Нагота | страница 29
Только этим и можно объяснить неполноценную любовь венецианцев к своему городу. Они не умеют и не могут его любить, потому что трудно любить мёртвого. Намного проще сделать вид, что город жив, прикрыть нежное, обескровленное тело гримом и украшениями и за деньги выставлять его напоказ туристам. В Венеции негоцианты торгуют не в храме, а в могилах; они оскорбляют не только жизнь, но и в первую очередь тело покойника. Или, точнее, тело того, кого они, не решаясь в этом признаться, считают покойником. А на самом деле это призрак, то есть – если правильно понимать данное состояние – нечто воздушное, изящное и настолько далёкое от трупа, насколько вообще можно себе представить.
Призрачность – это форма жизни. Жизни загробной или дополнительной, которая начинается тогда, когда всё кончено, и которая, следовательно, по сравнению с собственно жизнью обладает необычайной утончённостью и изысканностью завершённости, искусностью и точностью, присущей тому, кому больше ничего не предстоит. Именно такие создания научился видеть в Венеции Генри Джеймс (в своих рассказах о привидениях он сравнивал их с сильфидами и эльфами): они столь неприметны и неуловимы, что сами живые то и дело захватывают их жилища и врываются в их укрытия.
Но существует и призрачность иного вида, которую мы называем личиночной или зачаточной: она возникает у тех, кто не приемлет собственное состояние, пытается избавиться от него, всеми силами делая вид, что наделён весом и плотью. Эти личинки не могут жить в одиночестве и настойчиво ищут тех людей, чья нечистая совесть их породила. Они преследуют их, как дурные сны или кошмары, и изнутри управляют их бездыханными конечностями, дёргая за ниточки лжи.
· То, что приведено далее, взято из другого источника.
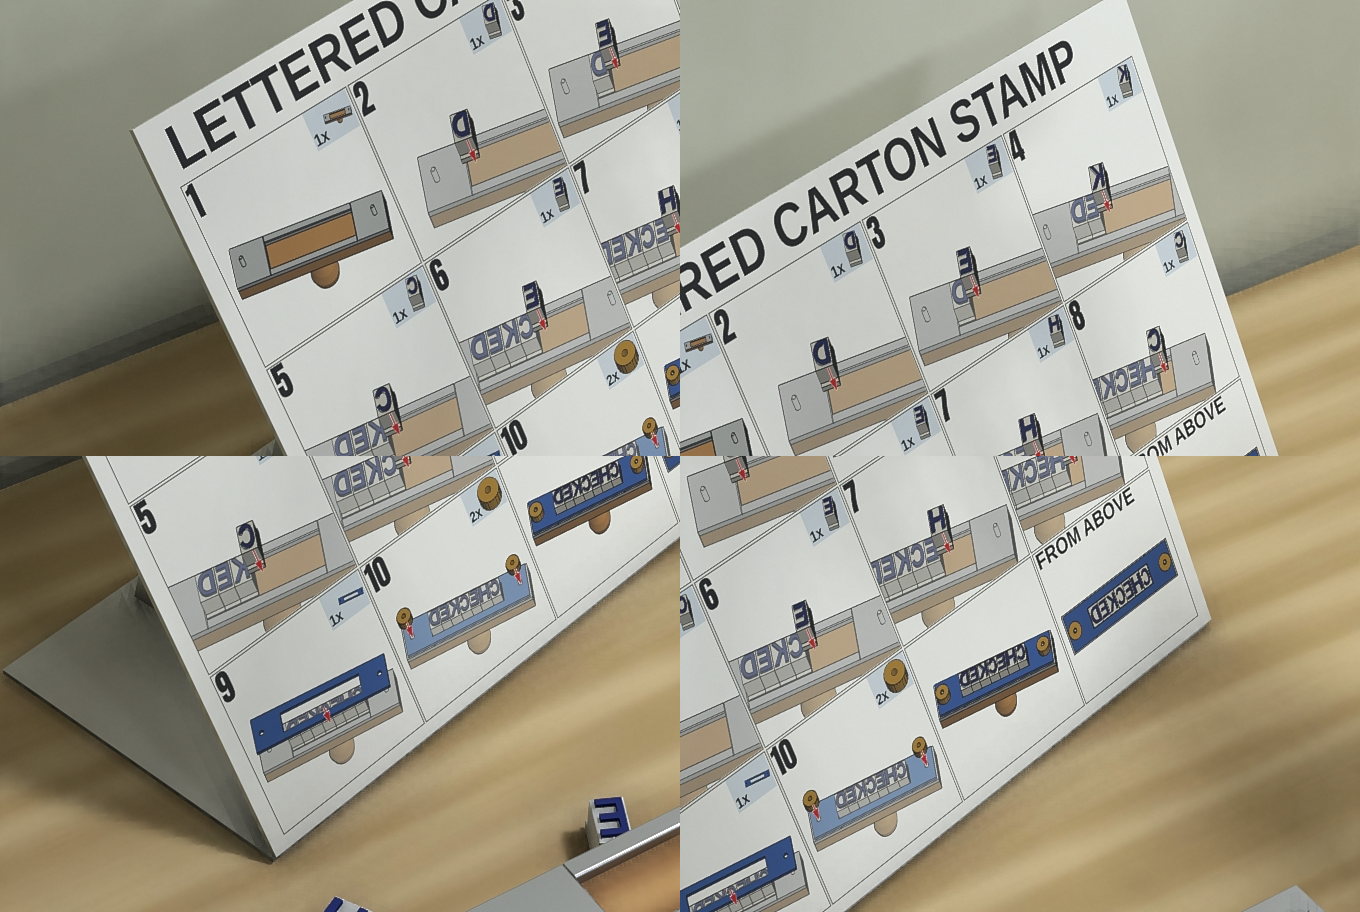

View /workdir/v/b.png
И если первый вид призраков совершенен, потому как им нечего больше прибавить к сказанному и сделанному, то личинкам приходится придумывать себе несуществующее будущее, чтобы в реальности освободить место для гнева в адрес собственного прошлого, неспособности принять свой конец.
Ингеборг Бахман однажды сравнила язык с городом, где есть и старый центр, и более современные районы, и окраины, и, наконец, кольцевые дороги и автозаправки, которые тоже являются частью города. Город и язык таят в себе одинаковую утопию и одинаковые руины: мы мечтаем о себе и теряем себя в своём городе так же, как и в родном языке, и оба они – всего лишь форма этой мечты и этой потерянности. Если сравнивать Венецию с языком, то жить в Венеции – то же самое, что учить латынь, пытаясь по слогам говорить на мёртвом языке, учась теряться и находить дорогу в узких закоулках склонений и в неожиданных проблесках супина и инфинитивов будущего времени. При этом нельзя забывать, что язык ни в коем случае не следует называть мёртвым, ибо ему всё ещё удаётся как-то с нами говорить, а мы в свою очередь на нём читаем; единственное, что кажется невозможным – или почти невозможным, – это представить себя в нём субъектом, тем, кто говорит «я». По сути, мёртвый язык, как и Венеция, – язык призрачный, на нём не говорят, но он по-своему пульсирует, подаёт знаки и шепчет, а мы, хотя и с трудом, не без помощи словаря, всё-таки понимаем и расшифровываем его. Но с кем же мёртвый язык разговаривает? К кому обращается призрак языка? Конечно, не к нам, но и не к своим собеседникам из далёких времён, коих он уже и не помнит. Однако именно поэтому кажется, будто он заговорил впервые: сей язык, о котором философ – не осознавая, что тем самым подчёркивает его призрачную сущность – сказал: он говорит – не мы.